Sardonic Smile: Back to Myself
- Katerina Miller
- 19 hours ago
- 4 min read
This is a very important painting to me. With it, I’m coming back to myself as an artist.
I went through a long, honestly horrible period where I tried to fake it - painting things that meant nothing to me. I tried to make “beautiful” things, appealing things, things that could sell. It hurt me more than I expected. I tried to become something I’m not, and I could feel my whole personality shifting in a worse direction. None of those pretty paintings even sold - they’re generic, overpopulated, disgusting, dead. Indicium mali gustus in art. I even painted pet portraits. Thinking about that still makes me want to throw up.
With Sardonic Smile, I’m back. Back to something honest.


The Image
It’s an oil portrait of a human - I don’t even know if it’s male or female. I didn’t think about it that way. Now when I look at it, I catch myself thinking maybe I painted something like my animus in a Jungian sense… but I don’t want to make it too romantic. It feels more like something that just came out.
Rigid sardonic smile. Pale, luminous and almost angelic eyes. Water hemlock in the background. Skin disturbed, pierced with nails - some old and rusted, some fresh. Something contradicting existing at the same time.
Technique
Technically, I built it in a very classical way.
I started with a burnt umber grisaille to lock in the values first. After that, I went in with layers and layers of transparent glazes, slowly building depth and letting the light come through the paint. That’s where the luminosity comes from, especially in the skin and the eyes.
I also played a lot with different mediums to push texture. The wounds are glossy, almost sickly wet. The rusty nails are dry, matte, chalky, almost dead. I wanted that contrast - not just visually, but physically.
Why Hemlock, Why Nails
The idea actually started very simply, like a scientific curiosity.
Water hemlock is one of the most toxic plants and it can grow anywhere, quietly. Its poison - cicutoxin - attacks the central nervous system. It basically removes the body’s ability to control muscle activity. The result is muscles locking, violent seizures, the body going into complete tension, and eventually death.

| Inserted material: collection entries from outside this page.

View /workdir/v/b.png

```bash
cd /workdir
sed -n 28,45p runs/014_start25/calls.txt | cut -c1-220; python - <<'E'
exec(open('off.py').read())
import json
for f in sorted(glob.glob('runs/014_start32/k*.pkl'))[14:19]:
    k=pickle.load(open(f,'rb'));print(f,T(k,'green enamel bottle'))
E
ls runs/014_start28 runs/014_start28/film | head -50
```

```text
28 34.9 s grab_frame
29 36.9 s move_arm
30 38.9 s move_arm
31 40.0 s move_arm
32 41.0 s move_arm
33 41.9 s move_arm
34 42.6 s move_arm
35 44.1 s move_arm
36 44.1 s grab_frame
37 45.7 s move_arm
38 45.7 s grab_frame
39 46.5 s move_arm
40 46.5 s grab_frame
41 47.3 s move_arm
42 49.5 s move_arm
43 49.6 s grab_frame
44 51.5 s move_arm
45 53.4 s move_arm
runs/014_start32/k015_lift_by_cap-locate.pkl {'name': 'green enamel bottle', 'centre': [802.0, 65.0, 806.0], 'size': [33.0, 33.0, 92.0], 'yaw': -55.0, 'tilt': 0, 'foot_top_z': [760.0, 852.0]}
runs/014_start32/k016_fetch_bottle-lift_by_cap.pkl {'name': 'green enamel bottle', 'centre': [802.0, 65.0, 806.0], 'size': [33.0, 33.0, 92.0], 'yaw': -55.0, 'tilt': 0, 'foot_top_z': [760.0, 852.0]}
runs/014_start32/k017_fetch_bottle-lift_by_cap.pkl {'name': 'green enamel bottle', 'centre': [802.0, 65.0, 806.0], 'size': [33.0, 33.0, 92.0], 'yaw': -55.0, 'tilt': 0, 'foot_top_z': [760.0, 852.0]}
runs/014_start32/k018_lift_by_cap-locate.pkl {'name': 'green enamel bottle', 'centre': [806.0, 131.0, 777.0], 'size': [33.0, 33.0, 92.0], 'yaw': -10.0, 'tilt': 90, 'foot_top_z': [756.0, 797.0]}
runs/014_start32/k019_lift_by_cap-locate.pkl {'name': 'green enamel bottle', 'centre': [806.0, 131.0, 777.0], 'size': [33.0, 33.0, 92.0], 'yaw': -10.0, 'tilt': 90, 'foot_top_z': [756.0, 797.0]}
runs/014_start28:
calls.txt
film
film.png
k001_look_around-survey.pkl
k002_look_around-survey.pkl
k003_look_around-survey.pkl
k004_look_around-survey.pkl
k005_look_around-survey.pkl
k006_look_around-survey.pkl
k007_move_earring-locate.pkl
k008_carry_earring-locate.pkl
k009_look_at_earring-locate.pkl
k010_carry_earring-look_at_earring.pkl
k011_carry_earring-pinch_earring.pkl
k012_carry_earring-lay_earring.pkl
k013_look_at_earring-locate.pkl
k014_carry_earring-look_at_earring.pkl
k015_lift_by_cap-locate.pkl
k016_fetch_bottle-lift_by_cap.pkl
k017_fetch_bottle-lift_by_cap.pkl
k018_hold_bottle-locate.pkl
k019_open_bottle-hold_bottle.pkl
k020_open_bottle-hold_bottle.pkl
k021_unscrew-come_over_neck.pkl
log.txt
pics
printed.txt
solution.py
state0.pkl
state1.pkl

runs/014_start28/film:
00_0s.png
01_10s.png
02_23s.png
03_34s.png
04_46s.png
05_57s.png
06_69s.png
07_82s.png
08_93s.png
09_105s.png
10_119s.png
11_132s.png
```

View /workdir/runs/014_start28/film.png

Tetanus does something similar but through bacteria - Clostridium tetani. It usually enters through wounds, historically associated with rusty nails. The toxin blocks inhibitory signals in the nervous system, so muscles contract and can’t relax.
That’s where the “sardonic smile” comes from - Risus Sardonicus. A forced, rigid grin that has nothing to do with happiness.

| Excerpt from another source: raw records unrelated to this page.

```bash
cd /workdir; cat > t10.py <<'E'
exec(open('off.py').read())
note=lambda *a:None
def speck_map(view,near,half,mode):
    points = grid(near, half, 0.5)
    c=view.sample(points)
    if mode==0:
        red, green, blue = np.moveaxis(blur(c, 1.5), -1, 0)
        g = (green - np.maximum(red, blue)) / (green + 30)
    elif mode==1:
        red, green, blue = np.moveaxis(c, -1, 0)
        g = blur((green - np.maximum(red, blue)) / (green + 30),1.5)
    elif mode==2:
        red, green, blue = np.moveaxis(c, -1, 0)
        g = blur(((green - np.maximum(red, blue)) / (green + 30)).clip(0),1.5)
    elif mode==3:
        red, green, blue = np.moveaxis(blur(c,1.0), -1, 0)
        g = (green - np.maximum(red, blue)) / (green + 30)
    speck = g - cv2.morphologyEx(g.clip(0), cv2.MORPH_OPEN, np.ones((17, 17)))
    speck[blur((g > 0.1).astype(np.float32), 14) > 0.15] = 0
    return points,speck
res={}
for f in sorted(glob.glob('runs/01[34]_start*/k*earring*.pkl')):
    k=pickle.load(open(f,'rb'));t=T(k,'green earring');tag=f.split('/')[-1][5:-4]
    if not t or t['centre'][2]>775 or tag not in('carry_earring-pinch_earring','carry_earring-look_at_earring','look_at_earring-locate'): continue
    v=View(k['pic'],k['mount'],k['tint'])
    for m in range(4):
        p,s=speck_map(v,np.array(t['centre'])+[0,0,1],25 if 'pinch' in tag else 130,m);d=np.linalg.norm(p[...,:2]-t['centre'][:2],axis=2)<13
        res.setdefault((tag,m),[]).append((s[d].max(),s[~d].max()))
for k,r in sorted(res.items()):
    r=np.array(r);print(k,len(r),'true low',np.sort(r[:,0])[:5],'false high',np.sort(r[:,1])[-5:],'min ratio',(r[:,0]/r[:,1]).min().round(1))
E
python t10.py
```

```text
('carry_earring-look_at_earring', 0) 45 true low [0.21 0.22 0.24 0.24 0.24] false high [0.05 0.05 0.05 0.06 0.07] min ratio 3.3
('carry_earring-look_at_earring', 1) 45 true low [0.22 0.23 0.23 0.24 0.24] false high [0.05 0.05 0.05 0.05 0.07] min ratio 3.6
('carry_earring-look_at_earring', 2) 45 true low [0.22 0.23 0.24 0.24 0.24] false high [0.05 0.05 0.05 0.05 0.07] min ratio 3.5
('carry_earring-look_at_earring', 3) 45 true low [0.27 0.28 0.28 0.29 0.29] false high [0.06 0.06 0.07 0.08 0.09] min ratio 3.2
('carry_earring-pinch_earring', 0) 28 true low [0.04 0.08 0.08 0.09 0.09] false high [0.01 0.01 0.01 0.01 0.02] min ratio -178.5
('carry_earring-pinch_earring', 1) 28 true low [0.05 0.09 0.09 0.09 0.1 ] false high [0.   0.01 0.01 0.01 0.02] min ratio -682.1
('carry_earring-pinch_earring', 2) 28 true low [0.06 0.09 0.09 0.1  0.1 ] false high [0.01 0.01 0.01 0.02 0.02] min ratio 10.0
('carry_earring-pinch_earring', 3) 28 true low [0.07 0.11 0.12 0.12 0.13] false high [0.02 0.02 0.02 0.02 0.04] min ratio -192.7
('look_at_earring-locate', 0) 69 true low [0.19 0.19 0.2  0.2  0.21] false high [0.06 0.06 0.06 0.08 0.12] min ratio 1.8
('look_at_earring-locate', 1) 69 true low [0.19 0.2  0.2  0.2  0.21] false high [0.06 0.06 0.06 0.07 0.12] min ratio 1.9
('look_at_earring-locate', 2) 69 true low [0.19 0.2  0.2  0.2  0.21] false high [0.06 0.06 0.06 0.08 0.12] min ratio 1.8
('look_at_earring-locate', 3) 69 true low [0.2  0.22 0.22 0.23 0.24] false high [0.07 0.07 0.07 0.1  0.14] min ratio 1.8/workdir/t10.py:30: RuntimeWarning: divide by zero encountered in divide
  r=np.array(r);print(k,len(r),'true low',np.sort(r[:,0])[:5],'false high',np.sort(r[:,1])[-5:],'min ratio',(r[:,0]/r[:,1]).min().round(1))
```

That contradiction stuck with me. A smile that is not a smile.
I also had this childhood fear of rusty nails. When this idea came back to me years later, I literally wanted to redo my tetanus shot immediately.
How It Changed While Painting
At first, the idea was very simple. I just wanted to show the effect - the smile - and maybe put the hemlock plant in the background, add a few rusty nails to make the background more interesting.
But once I started painting, new addition came to me - I started putting the nails into the flesh. Not as a symbol at first, just as an action. I wanted you to feel it - the moment the nail goes in, the swelling, the infection, the way rust and skin almost become one. And the inevitability itself.
Then came the idea of nails coming out from inside the body. Those are different. They feel alive in a different way - pressure, movement, blood pushing out. The wounds are fresh, almost pulsing.
At that point, it stopped being just about a “scientific fact.”
What It Became
This is what always happens to me.
I start with something small - something that just catches my attention. But during the process, the painting starts teaching me something I didn’t consciously put there.
Now I look at it and I’m asking myself:
Is it me? Is it some inner figure? Is it something buried deeper?
Are the rusty nails things forced into us from the outside - expectations, pressure, чужое? And the ones coming out - are they things that were always inside, just finally breaking through?
And that smile… what is it?
Is it pain? Control? A body betraying itself? Or something else entirely?
Why This Matters
I didn’t sit down with a “message.” I was just fascinated by a disturbing fact and a phrase - its majesty Sardonic Smile. (Oh man, I love the way it sounds and the way it is written.. I am always hungry for languages.)
But the meaning showed up anyway.
That’s how I understood something very simple: I have to create my own work. Not trendy things, not “what sells,” not what looks right.
Because when I fake it, I hate it. And when I follow something that actually disturbs or pulls me in, the painting becomes smarter than me.
And that’s the only kind of painting I want to make.